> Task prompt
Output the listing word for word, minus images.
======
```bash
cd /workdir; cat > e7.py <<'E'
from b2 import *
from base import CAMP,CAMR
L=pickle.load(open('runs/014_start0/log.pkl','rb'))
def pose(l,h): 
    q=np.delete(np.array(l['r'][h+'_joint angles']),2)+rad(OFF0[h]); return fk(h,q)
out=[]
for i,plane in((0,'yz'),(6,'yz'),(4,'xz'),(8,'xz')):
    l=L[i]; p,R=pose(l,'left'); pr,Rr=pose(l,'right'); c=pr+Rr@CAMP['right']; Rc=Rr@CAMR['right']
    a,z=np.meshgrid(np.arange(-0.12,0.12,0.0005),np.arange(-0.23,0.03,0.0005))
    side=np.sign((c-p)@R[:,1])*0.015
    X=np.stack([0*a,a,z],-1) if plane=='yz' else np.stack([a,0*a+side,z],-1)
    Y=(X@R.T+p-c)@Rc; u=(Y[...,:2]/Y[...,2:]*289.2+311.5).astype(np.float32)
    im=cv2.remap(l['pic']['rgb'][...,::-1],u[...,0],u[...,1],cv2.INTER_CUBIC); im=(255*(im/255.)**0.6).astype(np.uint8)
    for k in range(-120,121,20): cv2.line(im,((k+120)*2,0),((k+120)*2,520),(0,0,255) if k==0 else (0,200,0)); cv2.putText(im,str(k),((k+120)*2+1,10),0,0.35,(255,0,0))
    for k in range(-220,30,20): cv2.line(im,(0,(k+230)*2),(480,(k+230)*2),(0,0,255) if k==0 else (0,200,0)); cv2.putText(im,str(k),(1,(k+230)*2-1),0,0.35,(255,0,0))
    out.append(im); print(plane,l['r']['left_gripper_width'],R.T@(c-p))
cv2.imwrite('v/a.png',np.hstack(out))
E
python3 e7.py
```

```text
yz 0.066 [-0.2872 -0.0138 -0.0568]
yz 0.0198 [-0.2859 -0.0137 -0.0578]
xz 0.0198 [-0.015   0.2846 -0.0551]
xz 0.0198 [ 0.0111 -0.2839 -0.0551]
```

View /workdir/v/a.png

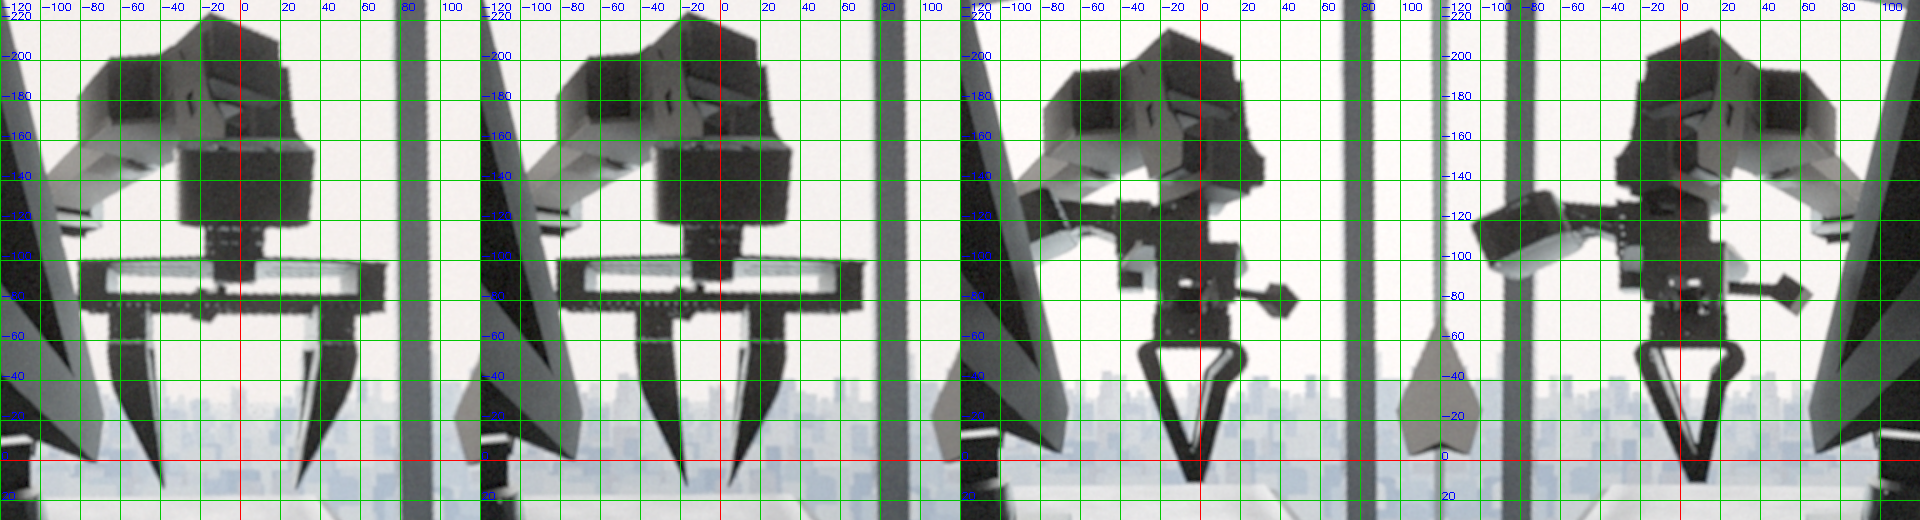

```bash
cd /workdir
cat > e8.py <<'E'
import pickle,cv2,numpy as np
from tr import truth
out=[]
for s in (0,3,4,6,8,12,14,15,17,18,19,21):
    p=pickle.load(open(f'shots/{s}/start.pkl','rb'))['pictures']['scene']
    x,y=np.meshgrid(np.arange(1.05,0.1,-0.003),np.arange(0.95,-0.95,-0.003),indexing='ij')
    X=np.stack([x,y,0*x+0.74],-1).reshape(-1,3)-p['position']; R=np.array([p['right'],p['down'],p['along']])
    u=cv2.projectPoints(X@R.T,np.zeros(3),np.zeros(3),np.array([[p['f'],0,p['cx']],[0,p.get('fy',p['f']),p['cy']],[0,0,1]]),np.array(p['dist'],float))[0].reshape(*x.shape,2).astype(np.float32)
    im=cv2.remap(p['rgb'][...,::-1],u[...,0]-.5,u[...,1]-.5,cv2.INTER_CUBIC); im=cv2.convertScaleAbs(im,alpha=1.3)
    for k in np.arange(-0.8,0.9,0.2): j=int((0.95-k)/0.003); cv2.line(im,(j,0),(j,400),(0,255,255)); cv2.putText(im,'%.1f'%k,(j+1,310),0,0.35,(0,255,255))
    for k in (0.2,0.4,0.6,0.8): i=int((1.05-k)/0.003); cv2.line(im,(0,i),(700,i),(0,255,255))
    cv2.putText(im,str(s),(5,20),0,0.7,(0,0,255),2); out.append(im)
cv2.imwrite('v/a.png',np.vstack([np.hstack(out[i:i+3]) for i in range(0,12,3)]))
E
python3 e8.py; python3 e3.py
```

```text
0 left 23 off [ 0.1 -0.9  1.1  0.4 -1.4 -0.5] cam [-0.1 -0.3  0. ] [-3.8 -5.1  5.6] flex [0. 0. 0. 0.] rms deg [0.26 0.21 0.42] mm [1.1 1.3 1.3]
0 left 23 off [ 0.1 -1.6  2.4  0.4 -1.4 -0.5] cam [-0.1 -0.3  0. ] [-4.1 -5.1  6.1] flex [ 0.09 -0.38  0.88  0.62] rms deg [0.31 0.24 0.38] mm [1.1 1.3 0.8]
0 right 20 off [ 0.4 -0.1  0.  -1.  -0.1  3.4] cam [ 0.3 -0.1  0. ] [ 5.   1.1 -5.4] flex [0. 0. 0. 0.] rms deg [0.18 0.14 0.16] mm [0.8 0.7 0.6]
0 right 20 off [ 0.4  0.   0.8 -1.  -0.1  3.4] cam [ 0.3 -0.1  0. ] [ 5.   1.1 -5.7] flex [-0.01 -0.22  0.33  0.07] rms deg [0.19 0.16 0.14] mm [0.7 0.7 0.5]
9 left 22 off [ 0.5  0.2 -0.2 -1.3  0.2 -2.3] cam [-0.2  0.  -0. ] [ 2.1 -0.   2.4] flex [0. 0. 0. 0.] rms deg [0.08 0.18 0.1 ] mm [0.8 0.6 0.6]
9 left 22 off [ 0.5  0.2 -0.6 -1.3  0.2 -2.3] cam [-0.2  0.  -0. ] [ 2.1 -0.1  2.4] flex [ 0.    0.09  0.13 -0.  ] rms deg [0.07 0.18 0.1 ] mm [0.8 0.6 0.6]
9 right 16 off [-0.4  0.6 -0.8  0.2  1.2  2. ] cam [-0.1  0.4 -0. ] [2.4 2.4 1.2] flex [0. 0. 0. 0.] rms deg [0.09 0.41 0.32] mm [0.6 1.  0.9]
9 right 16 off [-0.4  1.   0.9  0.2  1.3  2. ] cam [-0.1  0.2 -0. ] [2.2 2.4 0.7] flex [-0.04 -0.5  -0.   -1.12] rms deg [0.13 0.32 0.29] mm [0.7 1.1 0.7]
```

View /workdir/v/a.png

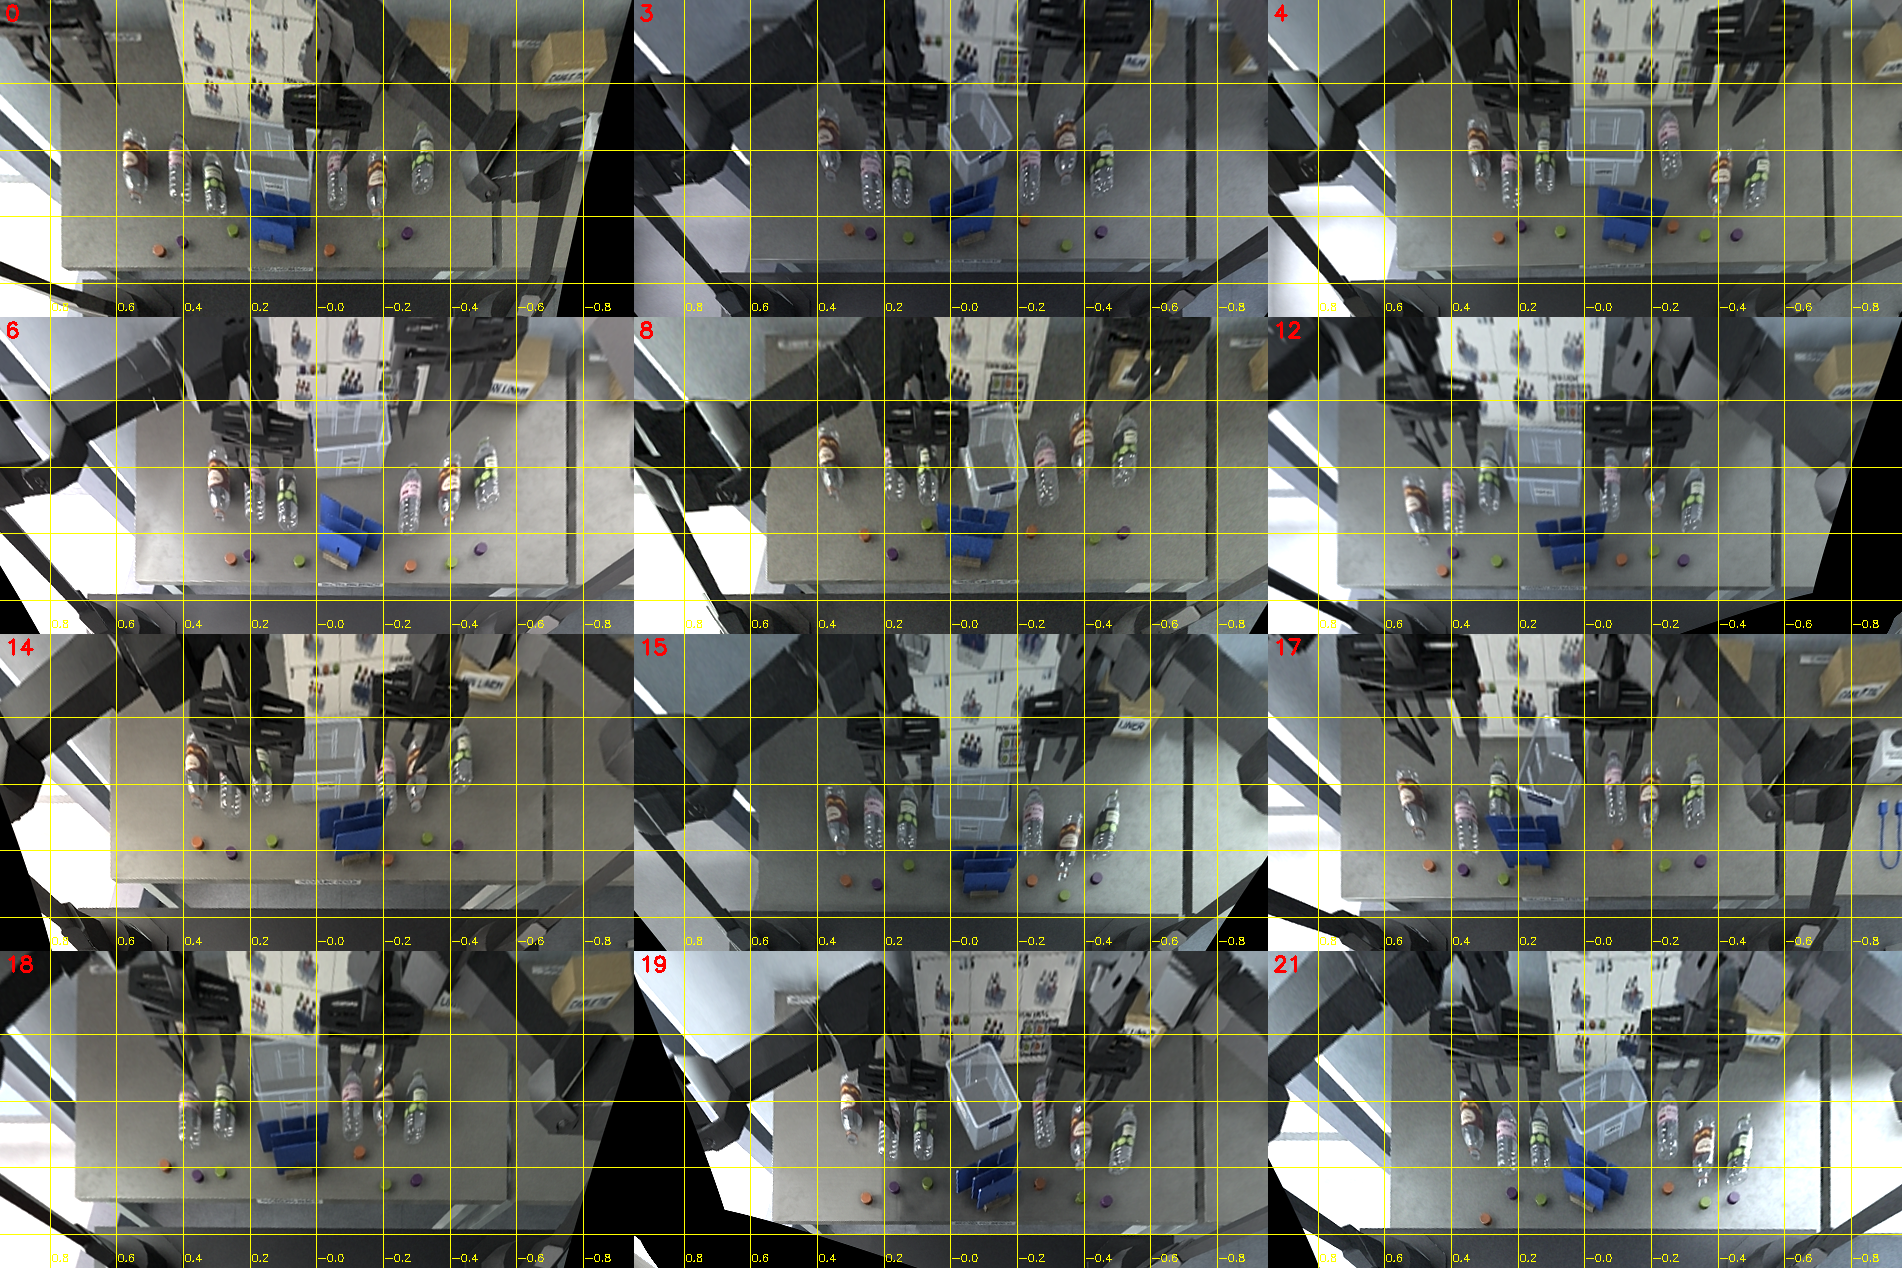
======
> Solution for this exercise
```bash
cd /workdir; cat > e7.py <<'E'
from b2 import *
from base import CAMP,CAMR
L=pickle.load(open('runs/014_start0/log.pkl','rb'))
def pose(l,h): 
    q=np.delete(np.array(l['r'][h+'_joint angles']),2)+rad(OFF0[h]); return fk(h,q)
out=[]
for i,plane in((0,'yz'),(6,'yz'),(4,'xz'),(8,'xz')):
    l=L[i]; p,R=pose(l,'left'); pr,Rr=pose(l,'right'); c=pr+Rr@CAMP['right']; Rc=Rr@CAMR['right']
    a,z=np.meshgrid(np.arange(-0.12,0.12,0.0005),np.arange(-0.23,0.03,0.0005))
    side=np.sign((c-p)@R[:,1])*0.015
    X=np.stack([0*a,a,z],-1) if plane=='yz' else np.stack([a,0*a+side,z],-1)
    Y=(X@R.T+p-c)@Rc; u=(Y[...,:2]/Y[...,2:]*289.2+311.5).astype(np.float32)
    im=cv2.remap(l['pic']['rgb'][...,::-1],u[...,0],u[...,1],cv2.INTER_CUBIC); im=(255*(im/255.)**0.6).astype(np.uint8)
    for k in range(-120,121,20): cv2.line(im,((k+120)*2,0),((k+120)*2,520),(0,0,255) if k==0 else (0,200,0)); cv2.putText(im,str(k),((k+120)*2+1,10),0,0.35,(255,0,0))
    for k in range(-220,30,20): cv2.line(im,(0,(k+230)*2),(480,(k+230)*2),(0,0,255) if k==0 else (0,200,0)); cv2.putText(im,str(k),(1,(k+230)*2-1),0,0.35,(255,0,0))
    out.append(im); print(plane,l['r']['left_gripper_width'],R.T@(c-p))
cv2.imwrite('v/a.png',np.hstack(out))
E
python3 e7.py
```

```text
yz 0.066 [-0.2872 -0.0138 -0.0568]
yz 0.0198 [-0.2859 -0.0137 -0.0578]
xz 0.0198 [-0.015   0.2846 -0.0551]
xz 0.0198 [ 0.0111 -0.2839 -0.0551]
```

View /workdir/v/a.png


```bash
cd /workdir
cat > e8.py <<'E'
import pickle,cv2,numpy as np
from tr import truth
out=[]
for s in (0,3,4,6,8,12,14,15,17,18,19,21):
    p=pickle.load(open(f'shots/{s}/start.pkl','rb'))['pictures']['scene']
    x,y=np.meshgrid(np.arange(1.05,0.1,-0.003),np.arange(0.95,-0.95,-0.003),indexing='ij')
    X=np.stack([x,y,0*x+0.74],-1).reshape(-1,3)-p['position']; R=np.array([p['right'],p['down'],p['along']])
    u=cv2.projectPoints(X@R.T,np.zeros(3),np.zeros(3),np.array([[p['f'],0,p['cx']],[0,p.get('fy',p['f']),p['cy']],[0,0,1]]),np.array(p['dist'],float))[0].reshape(*x.shape,2).astype(np.float32)
    im=cv2.remap(p['rgb'][...,::-1],u[...,0]-.5,u[...,1]-.5,cv2.INTER_CUBIC); im=cv2.convertScaleAbs(im,alpha=1.3)
    for k in np.arange(-0.8,0.9,0.2): j=int((0.95-k)/0.003); cv2.line(im,(j,0),(j,400),(0,255,255)); cv2.putText(im,'%.1f'%k,(j+1,310),0,0.35,(0,255,255))
    for k in (0.2,0.4,0.6,0.8): i=int((1.05-k)/0.003); cv2.line(im,(0,i),(700,i),(0,255,255))
    cv2.putText(im,str(s),(5,20),0,0.7,(0,0,255),2); out.append(im)
cv2.imwrite('v/a.png',np.vstack([np.hstack(out[i:i+3]) for i in range(0,12,3)]))
E
python3 e8.py; python3 e3.py
```

```text
0 left 23 off [ 0.1 -0.9  1.1  0.4 -1.4 -0.5] cam [-0.1 -0.3  0. ] [-3.8 -5.1  5.6] flex [0. 0. 0. 0.] rms deg [0.26 0.21 0.42] mm [1.1 1.3 1.3]
0 left 23 off [ 0.1 -1.6  2.4  0.4 -1.4 -0.5] cam [-0.1 -0.3  0. ] [-4.1 -5.1  6.1] flex [ 0.09 -0.38  0.88  0.62] rms deg [0.31 0.24 0.38] mm [1.1 1.3 0.8]
0 right 20 off [ 0.4 -0.1  0.  -1.  -0.1  3.4] cam [ 0.3 -0.1  0. ] [ 5.   1.1 -5.4] flex [0. 0. 0. 0.] rms deg [0.18 0.14 0.16] mm [0.8 0.7 0.6]
0 right 20 off [ 0.4  0.   0.8 -1.  -0.1  3.4] cam [ 0.3 -0.1  0. ] [ 5.   1.1 -5.7] flex [-0.01 -0.22  0.33  0.07] rms deg [0.19 0.16 0.14] mm [0.7 0.7 0.5]
9 left 22 off [ 0.5  0.2 -0.2 -1.3  0.2 -2.3] cam [-0.2  0.  -0. ] [ 2.1 -0.   2.4] flex [0. 0. 0. 0.] rms deg [0.08 0.18 0.1 ] mm [0.8 0.6 0.6]
9 left 22 off [ 0.5  0.2 -0.6 -1.3  0.2 -2.3] cam [-0.2  0.  -0. ] [ 2.1 -0.1  2.4] flex [ 0.    0.09  0.13 -0.  ] rms deg [0.07 0.18 0.1 ] mm [0.8 0.6 0.6]
9 right 16 off [-0.4  0.6 -0.8  0.2  1.2  2. ] cam [-0.1  0.4 -0. ] [2.4 2.4 1.2] flex [0. 0. 0. 0.] rms deg [0.09 0.41 0.32] mm [0.6 1.  0.9]
9 right 16 off [-0.4  1.   0.9  0.2  1.3  2. ] cam [-0.1  0.2 -0. ] [2.2 2.4 0.7] flex [-0.04 -0.5  -0.   -1.12] rms deg [0.13 0.32 0.29] mm [0.7 1.1 0.7]
```

View /workdir/v/a.png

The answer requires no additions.